My friends were forced to move from their loft and it was time for me to reclaim custody of my trefoil knot. I had been happy for it to live somewhere else, with friends who had a place for it where it didn’t feel precarious or in the way. The sculpture had begun to feel tired to me. I mean, was it even art? It was just a geometric fact, a demonstration of a principle. Plus it was big and heavy, and fragile too. There was a hairline crack at one of the joints that I felt always threatened to give way. I knew that time would have its way with it. What to do? But it came back to live with me and my girlfriend, and it received less than a heroes welcome. We found a place for it, out of harms way.

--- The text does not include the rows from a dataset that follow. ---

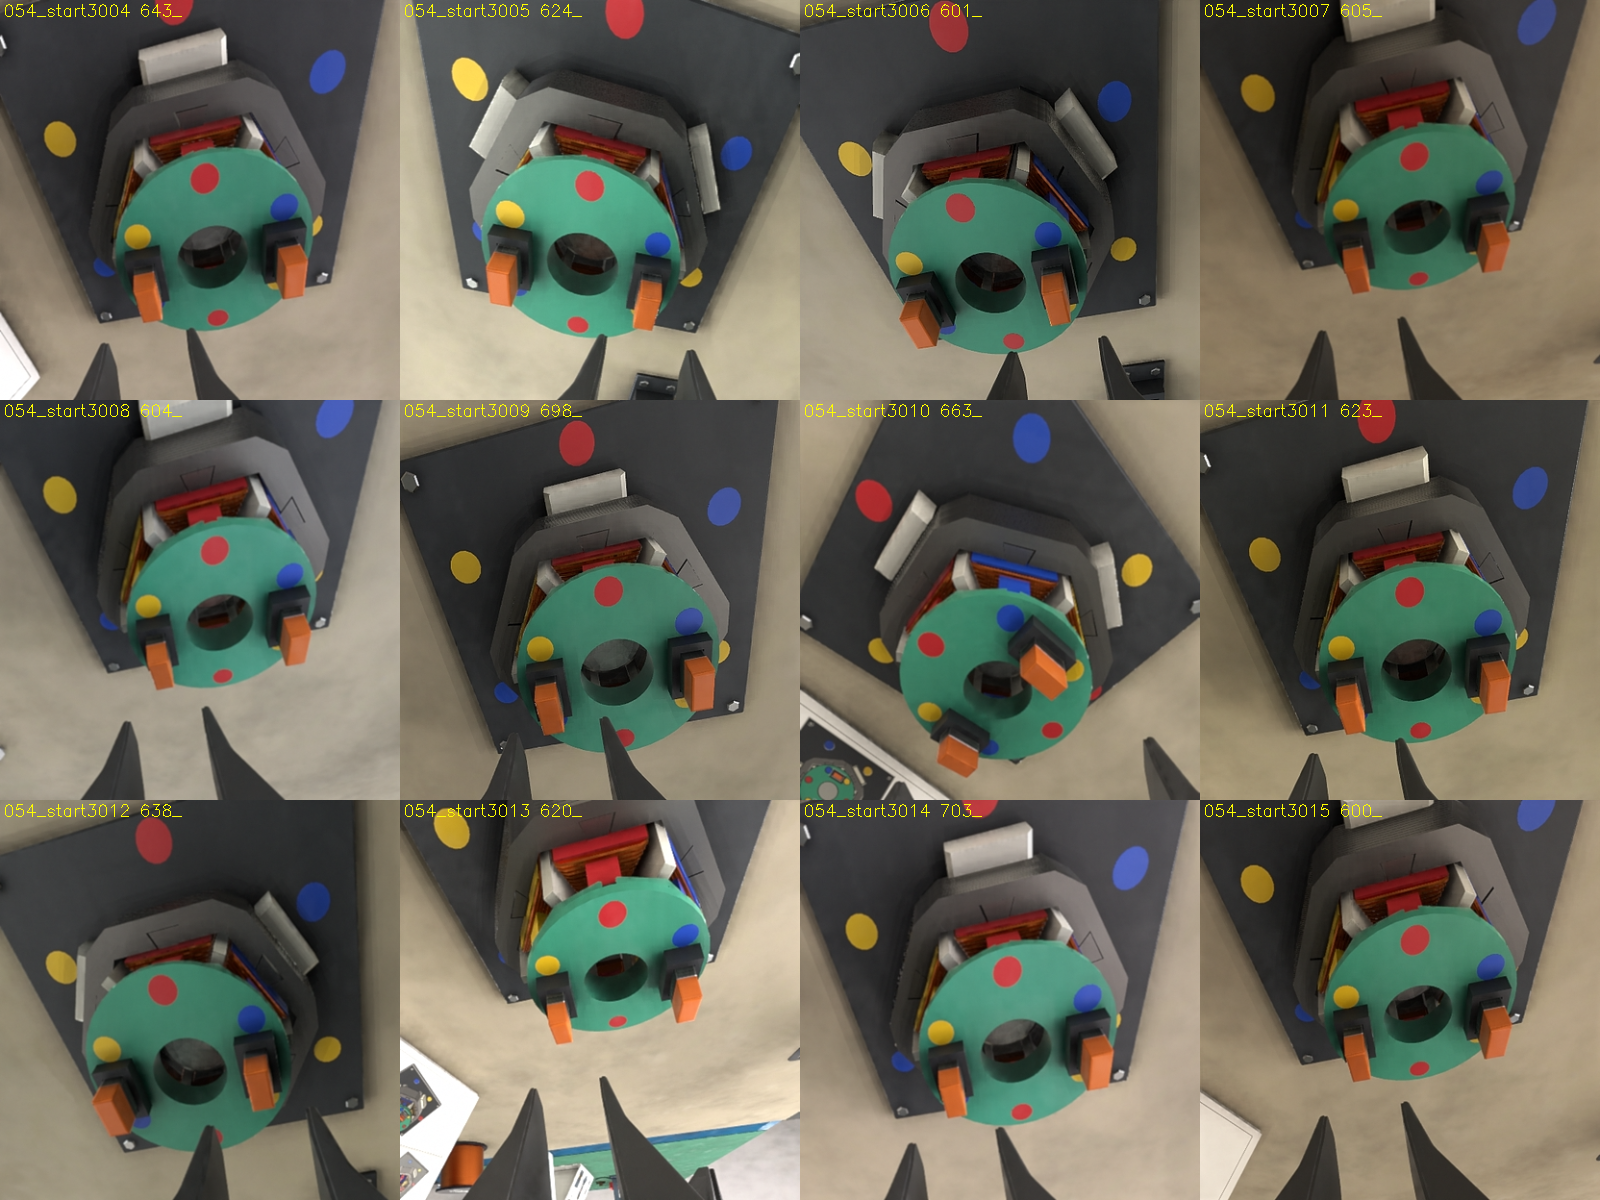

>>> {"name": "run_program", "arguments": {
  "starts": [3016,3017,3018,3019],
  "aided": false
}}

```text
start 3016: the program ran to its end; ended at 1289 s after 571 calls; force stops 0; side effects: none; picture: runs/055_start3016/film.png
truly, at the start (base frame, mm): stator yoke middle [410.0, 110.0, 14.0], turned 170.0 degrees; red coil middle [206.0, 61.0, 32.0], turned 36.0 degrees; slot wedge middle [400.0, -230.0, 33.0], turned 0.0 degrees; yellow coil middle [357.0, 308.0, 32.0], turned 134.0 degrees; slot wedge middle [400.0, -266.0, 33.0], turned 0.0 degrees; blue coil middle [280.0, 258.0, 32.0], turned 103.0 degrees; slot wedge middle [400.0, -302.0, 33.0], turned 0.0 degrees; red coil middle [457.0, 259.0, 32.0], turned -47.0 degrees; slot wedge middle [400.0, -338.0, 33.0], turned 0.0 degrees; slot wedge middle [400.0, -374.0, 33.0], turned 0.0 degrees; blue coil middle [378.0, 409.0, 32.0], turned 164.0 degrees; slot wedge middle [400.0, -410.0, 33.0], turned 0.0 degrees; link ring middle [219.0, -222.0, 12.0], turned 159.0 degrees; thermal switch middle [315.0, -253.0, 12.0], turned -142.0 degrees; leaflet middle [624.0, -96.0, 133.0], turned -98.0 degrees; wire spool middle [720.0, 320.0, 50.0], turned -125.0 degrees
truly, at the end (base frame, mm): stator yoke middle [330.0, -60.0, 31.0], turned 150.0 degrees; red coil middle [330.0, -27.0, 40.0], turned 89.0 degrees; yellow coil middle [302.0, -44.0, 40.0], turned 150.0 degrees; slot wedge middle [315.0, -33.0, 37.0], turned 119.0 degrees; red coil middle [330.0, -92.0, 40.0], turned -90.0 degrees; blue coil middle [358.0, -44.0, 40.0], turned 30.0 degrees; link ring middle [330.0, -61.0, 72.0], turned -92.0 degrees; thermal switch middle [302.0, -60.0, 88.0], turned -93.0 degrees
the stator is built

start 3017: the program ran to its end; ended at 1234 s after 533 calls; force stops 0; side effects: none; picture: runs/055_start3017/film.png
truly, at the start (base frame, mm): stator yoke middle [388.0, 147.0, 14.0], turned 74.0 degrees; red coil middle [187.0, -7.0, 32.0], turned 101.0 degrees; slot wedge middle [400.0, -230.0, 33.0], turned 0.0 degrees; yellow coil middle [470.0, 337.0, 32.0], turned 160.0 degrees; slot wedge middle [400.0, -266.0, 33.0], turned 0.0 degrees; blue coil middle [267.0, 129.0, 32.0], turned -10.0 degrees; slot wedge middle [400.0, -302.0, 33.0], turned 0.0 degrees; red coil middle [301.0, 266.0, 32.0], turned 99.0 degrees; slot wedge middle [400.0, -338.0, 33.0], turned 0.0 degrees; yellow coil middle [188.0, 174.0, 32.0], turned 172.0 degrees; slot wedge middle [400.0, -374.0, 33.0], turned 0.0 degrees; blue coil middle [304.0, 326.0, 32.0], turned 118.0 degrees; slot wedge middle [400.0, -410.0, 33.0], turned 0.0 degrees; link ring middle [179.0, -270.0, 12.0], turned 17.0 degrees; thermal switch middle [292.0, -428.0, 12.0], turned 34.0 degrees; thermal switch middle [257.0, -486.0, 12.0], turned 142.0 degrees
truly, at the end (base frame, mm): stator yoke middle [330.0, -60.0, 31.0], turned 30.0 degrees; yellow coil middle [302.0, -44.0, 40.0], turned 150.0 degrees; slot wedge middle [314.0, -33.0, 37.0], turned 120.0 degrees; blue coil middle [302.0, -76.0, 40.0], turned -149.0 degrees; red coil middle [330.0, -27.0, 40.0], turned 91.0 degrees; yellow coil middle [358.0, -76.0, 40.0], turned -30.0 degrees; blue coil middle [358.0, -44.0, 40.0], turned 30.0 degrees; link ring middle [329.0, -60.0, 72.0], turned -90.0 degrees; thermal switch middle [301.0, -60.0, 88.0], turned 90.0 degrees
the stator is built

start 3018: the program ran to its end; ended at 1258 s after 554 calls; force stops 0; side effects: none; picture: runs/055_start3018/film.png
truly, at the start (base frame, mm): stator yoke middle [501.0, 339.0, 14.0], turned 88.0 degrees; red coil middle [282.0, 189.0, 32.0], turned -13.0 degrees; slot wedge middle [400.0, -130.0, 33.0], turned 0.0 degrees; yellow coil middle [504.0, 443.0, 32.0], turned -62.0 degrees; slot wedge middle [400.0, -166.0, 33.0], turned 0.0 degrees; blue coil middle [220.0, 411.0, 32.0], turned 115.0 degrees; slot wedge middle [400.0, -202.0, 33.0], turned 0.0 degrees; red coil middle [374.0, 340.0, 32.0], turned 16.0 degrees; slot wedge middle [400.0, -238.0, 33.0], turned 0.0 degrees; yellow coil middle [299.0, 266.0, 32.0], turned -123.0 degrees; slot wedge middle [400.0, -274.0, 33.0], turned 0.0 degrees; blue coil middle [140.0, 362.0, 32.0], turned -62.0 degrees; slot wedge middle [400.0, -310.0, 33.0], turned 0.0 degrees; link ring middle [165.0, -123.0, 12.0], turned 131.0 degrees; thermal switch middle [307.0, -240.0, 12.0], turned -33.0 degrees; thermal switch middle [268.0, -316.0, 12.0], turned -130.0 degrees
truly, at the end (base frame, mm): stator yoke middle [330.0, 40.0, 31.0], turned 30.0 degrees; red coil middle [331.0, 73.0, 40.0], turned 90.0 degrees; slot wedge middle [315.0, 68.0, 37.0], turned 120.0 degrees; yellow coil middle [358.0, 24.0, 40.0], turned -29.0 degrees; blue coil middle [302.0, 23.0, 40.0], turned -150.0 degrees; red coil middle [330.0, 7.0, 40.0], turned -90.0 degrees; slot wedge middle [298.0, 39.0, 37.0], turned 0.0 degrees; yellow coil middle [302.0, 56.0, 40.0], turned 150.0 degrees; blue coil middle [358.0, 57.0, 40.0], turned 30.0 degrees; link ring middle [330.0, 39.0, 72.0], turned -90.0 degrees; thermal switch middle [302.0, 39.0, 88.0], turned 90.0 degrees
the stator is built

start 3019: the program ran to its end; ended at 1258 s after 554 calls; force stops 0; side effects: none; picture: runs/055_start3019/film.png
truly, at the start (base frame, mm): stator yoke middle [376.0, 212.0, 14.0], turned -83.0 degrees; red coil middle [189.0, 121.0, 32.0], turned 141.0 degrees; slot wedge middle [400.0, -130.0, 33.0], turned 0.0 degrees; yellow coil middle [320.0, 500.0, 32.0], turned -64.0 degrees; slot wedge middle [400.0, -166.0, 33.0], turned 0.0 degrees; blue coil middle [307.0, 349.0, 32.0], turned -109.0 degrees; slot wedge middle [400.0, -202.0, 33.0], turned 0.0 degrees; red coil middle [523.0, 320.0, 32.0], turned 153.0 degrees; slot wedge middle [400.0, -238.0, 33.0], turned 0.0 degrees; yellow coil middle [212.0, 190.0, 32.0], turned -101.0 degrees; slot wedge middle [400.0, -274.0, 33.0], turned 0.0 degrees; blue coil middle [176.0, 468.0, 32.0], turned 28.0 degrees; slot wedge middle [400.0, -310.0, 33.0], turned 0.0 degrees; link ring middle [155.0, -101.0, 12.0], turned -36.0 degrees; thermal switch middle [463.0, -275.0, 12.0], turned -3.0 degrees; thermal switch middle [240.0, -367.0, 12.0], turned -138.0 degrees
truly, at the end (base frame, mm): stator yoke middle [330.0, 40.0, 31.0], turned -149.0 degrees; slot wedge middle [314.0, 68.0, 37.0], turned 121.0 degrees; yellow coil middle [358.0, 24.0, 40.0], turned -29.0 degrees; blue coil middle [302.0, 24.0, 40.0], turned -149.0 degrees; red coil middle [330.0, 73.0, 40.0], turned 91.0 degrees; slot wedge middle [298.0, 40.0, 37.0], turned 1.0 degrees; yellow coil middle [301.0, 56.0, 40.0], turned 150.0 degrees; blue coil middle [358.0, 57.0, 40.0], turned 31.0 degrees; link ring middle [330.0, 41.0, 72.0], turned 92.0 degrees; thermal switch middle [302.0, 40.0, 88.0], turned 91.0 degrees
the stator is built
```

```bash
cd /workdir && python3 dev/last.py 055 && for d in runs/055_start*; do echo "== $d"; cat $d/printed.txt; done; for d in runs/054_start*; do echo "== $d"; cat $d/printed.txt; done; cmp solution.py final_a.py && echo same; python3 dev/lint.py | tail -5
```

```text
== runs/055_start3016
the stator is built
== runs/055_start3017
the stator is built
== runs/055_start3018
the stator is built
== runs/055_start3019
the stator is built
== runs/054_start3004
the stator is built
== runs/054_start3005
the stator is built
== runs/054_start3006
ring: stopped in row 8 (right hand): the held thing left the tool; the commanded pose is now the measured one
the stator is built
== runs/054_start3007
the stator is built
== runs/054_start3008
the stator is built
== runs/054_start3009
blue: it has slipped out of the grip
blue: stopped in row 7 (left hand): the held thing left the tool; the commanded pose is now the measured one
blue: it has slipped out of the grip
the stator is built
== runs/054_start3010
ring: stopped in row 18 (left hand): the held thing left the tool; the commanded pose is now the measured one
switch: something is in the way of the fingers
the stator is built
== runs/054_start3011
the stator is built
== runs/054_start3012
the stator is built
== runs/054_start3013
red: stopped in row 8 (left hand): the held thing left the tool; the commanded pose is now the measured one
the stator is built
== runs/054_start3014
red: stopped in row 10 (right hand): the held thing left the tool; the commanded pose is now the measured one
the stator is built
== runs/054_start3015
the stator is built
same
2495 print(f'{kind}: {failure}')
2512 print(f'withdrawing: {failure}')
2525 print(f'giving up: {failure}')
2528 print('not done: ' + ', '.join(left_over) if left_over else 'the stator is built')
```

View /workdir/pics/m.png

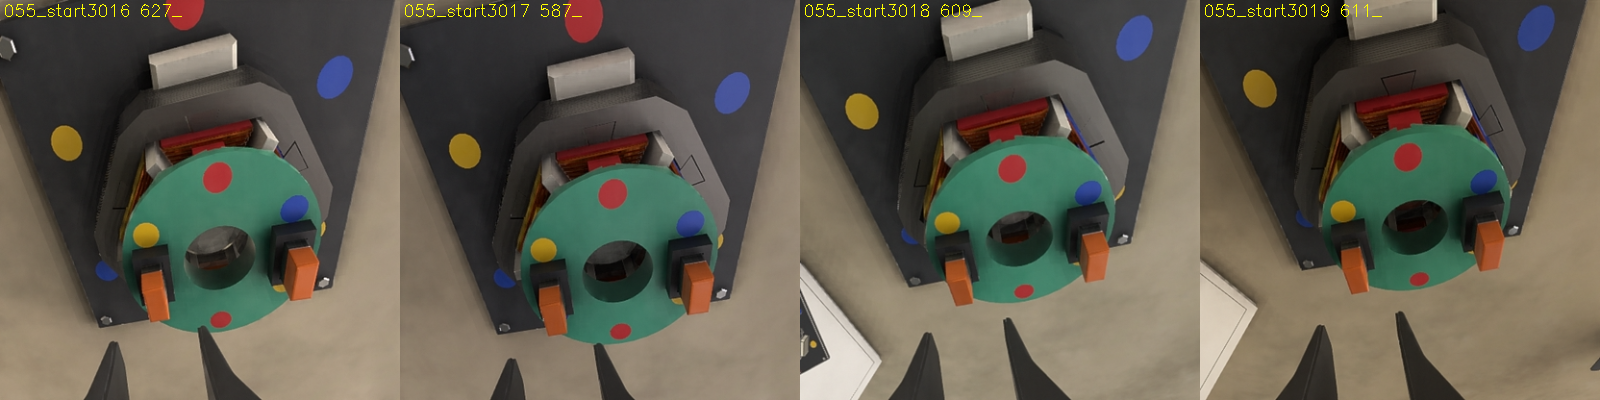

And then that relationship ended, and I moved out. The knot was one of the last things to leave our old place and come to my new apartment. A friend was helping me move and he began to carry it, but decided he wanted no part of it. It was fragile, and it was my work: I should carry it. I took it from the back of the car and propped it with my knee as I opened the door to the apartment. There were a few things still in the car, so I put the sculpture down softly on the tiled floor of the hallway and it gently divided into three roughly equal parts. My friend let out a cry of sorrow. I just laughed! It was perfect. I never totally acknowledged it but the thing had always been teetering on the edge of collapse. Its unity was a temporary state of affairs, kind of like my understanding of the abstract laws of space that making it revealed to me. Instantly it felt alive again.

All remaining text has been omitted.